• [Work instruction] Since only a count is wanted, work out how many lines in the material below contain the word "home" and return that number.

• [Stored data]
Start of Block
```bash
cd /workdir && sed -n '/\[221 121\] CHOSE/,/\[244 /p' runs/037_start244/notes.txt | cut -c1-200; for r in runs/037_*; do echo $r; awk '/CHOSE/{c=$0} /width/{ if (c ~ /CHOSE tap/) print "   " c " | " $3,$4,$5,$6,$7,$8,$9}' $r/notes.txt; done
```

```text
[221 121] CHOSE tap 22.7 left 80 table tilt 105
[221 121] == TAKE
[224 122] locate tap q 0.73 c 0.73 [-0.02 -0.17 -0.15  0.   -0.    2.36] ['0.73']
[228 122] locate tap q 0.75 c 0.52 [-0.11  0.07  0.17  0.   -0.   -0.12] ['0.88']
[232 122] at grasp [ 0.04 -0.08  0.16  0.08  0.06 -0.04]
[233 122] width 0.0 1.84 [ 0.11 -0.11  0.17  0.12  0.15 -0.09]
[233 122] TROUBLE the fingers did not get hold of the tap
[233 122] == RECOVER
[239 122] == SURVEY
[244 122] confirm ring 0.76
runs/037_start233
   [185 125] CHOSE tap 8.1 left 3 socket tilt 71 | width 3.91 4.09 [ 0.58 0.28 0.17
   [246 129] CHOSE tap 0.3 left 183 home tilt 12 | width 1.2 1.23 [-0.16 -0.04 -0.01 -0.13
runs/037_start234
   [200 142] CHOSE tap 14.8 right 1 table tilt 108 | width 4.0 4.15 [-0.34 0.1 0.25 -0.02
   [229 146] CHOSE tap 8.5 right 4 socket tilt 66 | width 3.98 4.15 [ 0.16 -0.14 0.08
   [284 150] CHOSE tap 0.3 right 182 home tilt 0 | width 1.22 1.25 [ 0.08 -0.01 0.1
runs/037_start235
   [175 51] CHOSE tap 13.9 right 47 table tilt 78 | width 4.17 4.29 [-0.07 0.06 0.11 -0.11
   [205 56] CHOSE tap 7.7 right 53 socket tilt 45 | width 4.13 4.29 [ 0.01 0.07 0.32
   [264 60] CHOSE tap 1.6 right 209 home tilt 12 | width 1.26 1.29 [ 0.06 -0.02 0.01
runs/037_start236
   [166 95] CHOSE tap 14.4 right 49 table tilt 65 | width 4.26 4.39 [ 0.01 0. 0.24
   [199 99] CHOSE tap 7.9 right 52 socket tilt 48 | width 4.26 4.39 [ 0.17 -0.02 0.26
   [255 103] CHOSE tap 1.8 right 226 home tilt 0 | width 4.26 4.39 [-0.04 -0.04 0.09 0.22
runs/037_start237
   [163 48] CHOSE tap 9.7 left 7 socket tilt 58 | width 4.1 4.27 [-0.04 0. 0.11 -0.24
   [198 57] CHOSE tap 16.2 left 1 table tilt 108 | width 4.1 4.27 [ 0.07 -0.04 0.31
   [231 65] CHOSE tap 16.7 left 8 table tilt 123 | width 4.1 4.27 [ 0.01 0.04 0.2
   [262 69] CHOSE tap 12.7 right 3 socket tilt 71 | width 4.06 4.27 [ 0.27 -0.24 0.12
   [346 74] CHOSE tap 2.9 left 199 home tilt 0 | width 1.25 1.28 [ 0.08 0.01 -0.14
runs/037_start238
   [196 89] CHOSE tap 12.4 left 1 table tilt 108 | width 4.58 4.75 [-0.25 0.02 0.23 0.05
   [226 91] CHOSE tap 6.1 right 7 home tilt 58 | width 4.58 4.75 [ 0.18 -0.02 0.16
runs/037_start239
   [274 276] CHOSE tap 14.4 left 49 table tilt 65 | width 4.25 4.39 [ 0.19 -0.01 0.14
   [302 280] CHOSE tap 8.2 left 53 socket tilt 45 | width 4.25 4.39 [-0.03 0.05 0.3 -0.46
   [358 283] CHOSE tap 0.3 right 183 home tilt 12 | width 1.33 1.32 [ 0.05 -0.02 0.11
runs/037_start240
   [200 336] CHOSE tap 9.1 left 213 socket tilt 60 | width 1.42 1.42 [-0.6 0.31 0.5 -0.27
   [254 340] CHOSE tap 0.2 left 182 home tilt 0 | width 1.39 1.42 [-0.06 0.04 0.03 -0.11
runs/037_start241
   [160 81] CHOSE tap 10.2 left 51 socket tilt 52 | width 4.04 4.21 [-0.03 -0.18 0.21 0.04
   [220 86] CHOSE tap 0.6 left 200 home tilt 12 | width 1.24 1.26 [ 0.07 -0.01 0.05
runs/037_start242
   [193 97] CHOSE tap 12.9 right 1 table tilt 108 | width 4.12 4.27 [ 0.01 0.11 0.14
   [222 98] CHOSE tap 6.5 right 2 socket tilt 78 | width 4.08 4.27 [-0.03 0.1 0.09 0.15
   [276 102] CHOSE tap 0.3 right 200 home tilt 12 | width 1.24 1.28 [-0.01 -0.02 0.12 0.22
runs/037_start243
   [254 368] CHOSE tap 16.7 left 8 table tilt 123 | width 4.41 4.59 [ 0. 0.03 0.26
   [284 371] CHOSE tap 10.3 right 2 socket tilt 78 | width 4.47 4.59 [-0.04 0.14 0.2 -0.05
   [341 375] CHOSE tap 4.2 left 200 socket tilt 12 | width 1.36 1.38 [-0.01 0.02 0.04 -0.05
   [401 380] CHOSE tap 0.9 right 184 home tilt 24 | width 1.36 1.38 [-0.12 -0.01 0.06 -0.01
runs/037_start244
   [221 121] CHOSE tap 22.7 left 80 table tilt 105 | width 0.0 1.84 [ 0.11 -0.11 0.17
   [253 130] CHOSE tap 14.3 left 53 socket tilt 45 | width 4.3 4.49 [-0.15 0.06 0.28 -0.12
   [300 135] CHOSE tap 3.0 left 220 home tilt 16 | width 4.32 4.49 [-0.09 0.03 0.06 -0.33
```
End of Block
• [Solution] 12